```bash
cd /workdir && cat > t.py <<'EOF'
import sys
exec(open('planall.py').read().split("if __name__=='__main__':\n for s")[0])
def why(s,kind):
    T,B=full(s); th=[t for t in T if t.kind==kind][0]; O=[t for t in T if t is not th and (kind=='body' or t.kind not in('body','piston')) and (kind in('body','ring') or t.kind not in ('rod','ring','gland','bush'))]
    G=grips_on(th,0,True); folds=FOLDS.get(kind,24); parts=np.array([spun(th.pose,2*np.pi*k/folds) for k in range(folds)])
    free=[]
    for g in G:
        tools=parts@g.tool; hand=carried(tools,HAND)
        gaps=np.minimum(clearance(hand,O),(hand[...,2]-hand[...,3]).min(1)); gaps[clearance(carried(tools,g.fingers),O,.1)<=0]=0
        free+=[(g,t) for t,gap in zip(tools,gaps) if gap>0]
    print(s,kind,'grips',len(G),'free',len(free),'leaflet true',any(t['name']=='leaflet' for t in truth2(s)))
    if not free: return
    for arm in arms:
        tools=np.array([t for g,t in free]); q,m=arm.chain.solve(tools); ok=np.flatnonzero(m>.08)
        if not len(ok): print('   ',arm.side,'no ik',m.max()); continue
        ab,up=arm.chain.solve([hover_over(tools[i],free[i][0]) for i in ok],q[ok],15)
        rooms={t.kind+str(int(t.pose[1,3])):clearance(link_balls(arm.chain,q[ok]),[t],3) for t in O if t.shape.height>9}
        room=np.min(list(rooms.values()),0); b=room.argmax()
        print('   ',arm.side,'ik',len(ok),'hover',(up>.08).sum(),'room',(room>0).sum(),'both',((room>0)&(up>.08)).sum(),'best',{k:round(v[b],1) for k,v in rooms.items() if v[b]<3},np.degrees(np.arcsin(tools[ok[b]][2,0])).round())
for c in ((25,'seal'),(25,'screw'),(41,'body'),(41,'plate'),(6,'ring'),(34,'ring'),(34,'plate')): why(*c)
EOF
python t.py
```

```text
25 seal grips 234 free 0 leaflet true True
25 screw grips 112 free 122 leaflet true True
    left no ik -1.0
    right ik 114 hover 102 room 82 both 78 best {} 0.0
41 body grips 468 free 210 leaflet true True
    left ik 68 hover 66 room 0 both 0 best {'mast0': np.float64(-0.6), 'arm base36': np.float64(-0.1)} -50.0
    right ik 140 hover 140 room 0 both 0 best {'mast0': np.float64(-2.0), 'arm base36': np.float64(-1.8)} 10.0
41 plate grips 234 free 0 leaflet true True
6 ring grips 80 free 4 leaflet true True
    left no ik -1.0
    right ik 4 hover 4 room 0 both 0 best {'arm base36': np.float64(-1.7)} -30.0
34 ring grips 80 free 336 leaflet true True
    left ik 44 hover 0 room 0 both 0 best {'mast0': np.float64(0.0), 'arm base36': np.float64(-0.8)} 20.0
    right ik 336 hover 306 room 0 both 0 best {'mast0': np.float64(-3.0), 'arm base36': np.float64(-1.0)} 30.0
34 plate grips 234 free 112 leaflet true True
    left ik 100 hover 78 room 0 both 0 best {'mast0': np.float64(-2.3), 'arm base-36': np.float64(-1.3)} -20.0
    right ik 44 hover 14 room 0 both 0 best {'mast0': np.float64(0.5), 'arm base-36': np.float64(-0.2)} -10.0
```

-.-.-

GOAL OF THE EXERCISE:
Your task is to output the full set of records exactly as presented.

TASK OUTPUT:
```bash
cd /workdir && cat > t.py <<'EOF'
import sys
exec(open('planall.py').read().split("if __name__=='__main__':\n for s")[0])
def why(s,kind):
    T,B=full(s); th=[t for t in T if t.kind==kind][0]; O=[t for t in T if t is not th and (kind=='body' or t.kind not in('body','piston')) and (kind in('body','ring') or t.kind not in ('rod','ring','gland','bush'))]
    G=grips_on(th,0,True); folds=FOLDS.get(kind,24); parts=np.array([spun(th.pose,2*np.pi*k/folds) for k in range(folds)])
    free=[]
    for g in G:
        tools=parts@g.tool; hand=carried(tools,HAND)
        gaps=np.minimum(clearance(hand,O),(hand[...,2]-hand[...,3]).min(1)); gaps[clearance(carried(tools,g.fingers),O,.1)<=0]=0
        free+=[(g,t) for t,gap in zip(tools,gaps) if gap>0]
    print(s,kind,'grips',len(G),'free',len(free),'leaflet true',any(t['name']=='leaflet' for t in truth2(s)))
    if not free: return
    for arm in arms:
        tools=np.array([t for g,t in free]); q,m=arm.chain.solve(tools); ok=np.flatnonzero(m>.08)
        if not len(ok): print('   ',arm.side,'no ik',m.max()); continue
        ab,up=arm.chain.solve([hover_over(tools[i],free[i][0]) for i in ok],q[ok],15)
        rooms={t.kind+str(int(t.pose[1,3])):clearance(link_balls(arm.chain,q[ok]),[t],3) for t in O if t.shape.height>9}
        room=np.min(list(rooms.values()),0); b=room.argmax()
        print('   ',arm.side,'ik',len(ok),'hover',(up>.08).sum(),'room',(room>0).sum(),'both',((room>0)&(up>.08)).sum(),'best',{k:round(v[b],1) for k,v in rooms.items() if v[b]<3},np.degrees(np.arcsin(tools[ok[b]][2,0])).round())
for c in ((25,'seal'),(25,'screw'),(41,'body'),(41,'plate'),(6,'ring'),(34,'ring'),(34,'plate')): why(*c)
EOF
python t.py
```

```text
25 seal grips 234 free 0 leaflet true True
25 screw grips 112 free 122 leaflet true True
    left no ik -1.0
    right ik 114 hover 102 room 82 both 78 best {} 0.0
41 body grips 468 free 210 leaflet true True
    left ik 68 hover 66 room 0 both 0 best {'mast0': np.float64(-0.6), 'arm base36': np.float64(-0.1)} -50.0
    right ik 140 hover 140 room 0 both 0 best {'mast0': np.float64(-2.0), 'arm base36': np.float64(-1.8)} 10.0
41 plate grips 234 free 0 leaflet true True
6 ring grips 80 free 4 leaflet true True
    left no ik -1.0
    right ik 4 hover 4 room 0 both 0 best {'arm base36': np.float64(-1.7)} -30.0
34 ring grips 80 free 336 leaflet true True
    left ik 44 hover 0 room 0 both 0 best {'mast0': np.float64(0.0), 'arm base36': np.float64(-0.8)} 20.0
    right ik 336 hover 306 room 0 both 0 best {'mast0': np.float64(-3.0), 'arm base36': np.float64(-1.0)} 30.0
34 plate grips 234 free 112 leaflet true True
    left ik 100 hover 78 room 0 both 0 best {'mast0': np.float64(-2.3), 'arm base-36': np.float64(-1.3)} -20.0
    right ik 44 hover 14 room 0 both 0 best {'mast0': np.float64(0.5), 'arm base-36': np.float64(-0.2)} -10.0
```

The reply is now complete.